[At-Large] ACCOUNTABILITY Restart - Was Re: ICANN Accountability Mechanisms
carlton.samuels at gmail.com
Tue Jan 4 16:40:02 UTC 2022
I really don't understand why a duty of the Board delegated to staff would
inoculate it from the constraints in byelaw or shield it from constraining
counteractions envisioned by those byelaws. The rule of agency should
An example from the edge of empire where the rules are largely from the
same root as the governance framework that corrals the ICANN board would
probably best explain my puzzle. I chair a school board. The regulations -
analogous to the bye-laws - allow the delegation of duties to which the
board is obligated by an affirmative resolution of the board to the
administration of the school. We delegated the hiring and operational
supervision of teachers to the administration.
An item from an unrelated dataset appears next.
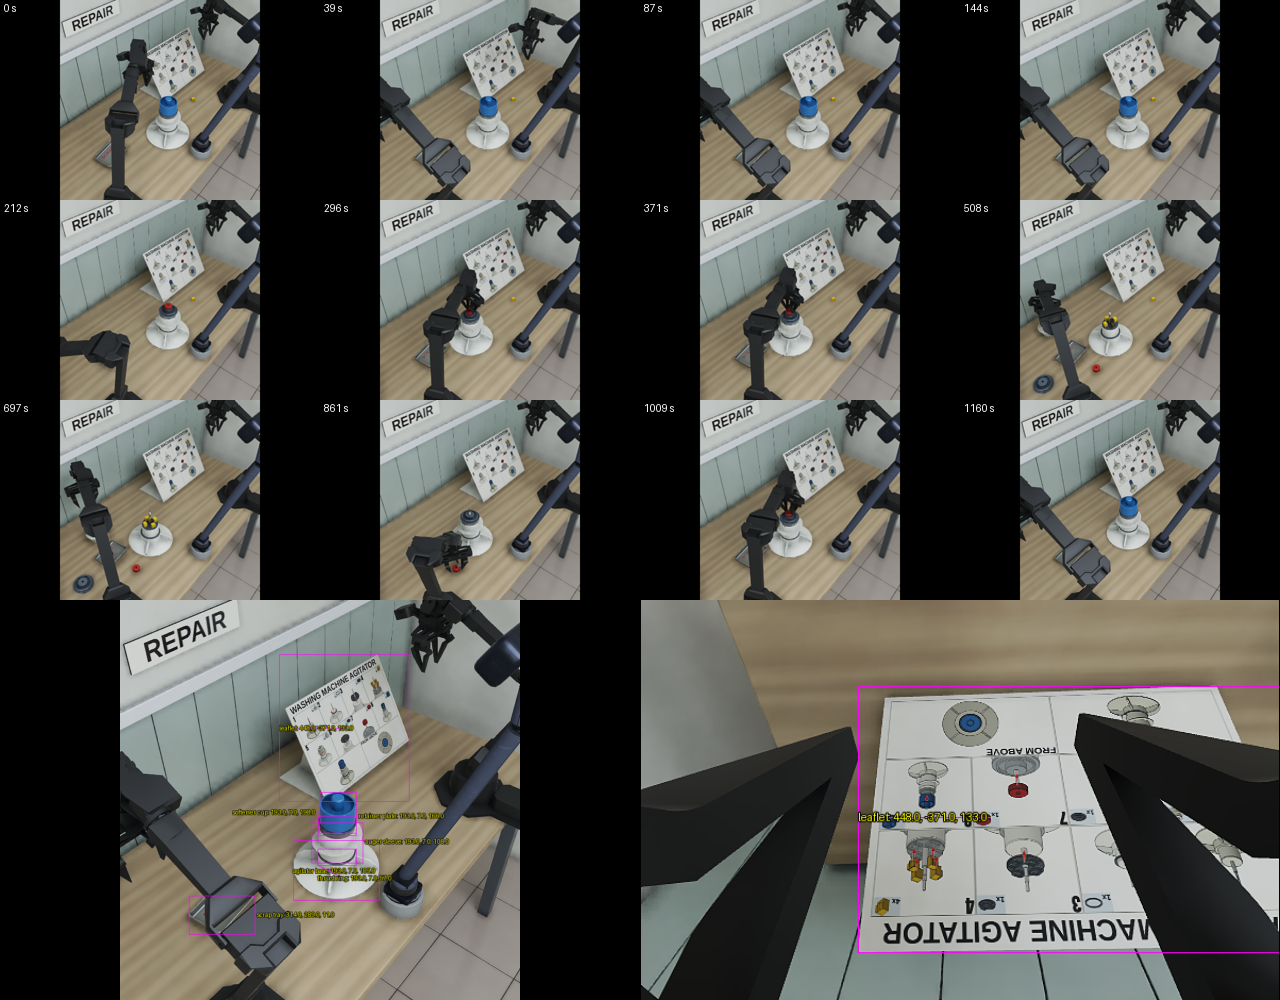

Professional misconduct is
alleged by a teacher hired by the administration. We are obliged to endorse
and/or direct any lawful countervailing action by the administration. But
for the law and oversight education ministry, it is the Board that is
accountable and is constrained to act as the regulations determine.
Everybody comes to the Board, not the hirelings.
It seems to me that all the ICANN Board needs to do is to acknowledge that
any obligation of the Board that was delegated by an affirmative resolution
is and remains an obligation of the Board and the attendant instruments are
neither unmoored or marooned by delegation. Because anything otherwise
would be a way of evading, indeed nullify, every duty and obligation to
which it is obligated. You are alleging that it has relieved itself of
responsibility - and accountability! - by hiding behind the delegation.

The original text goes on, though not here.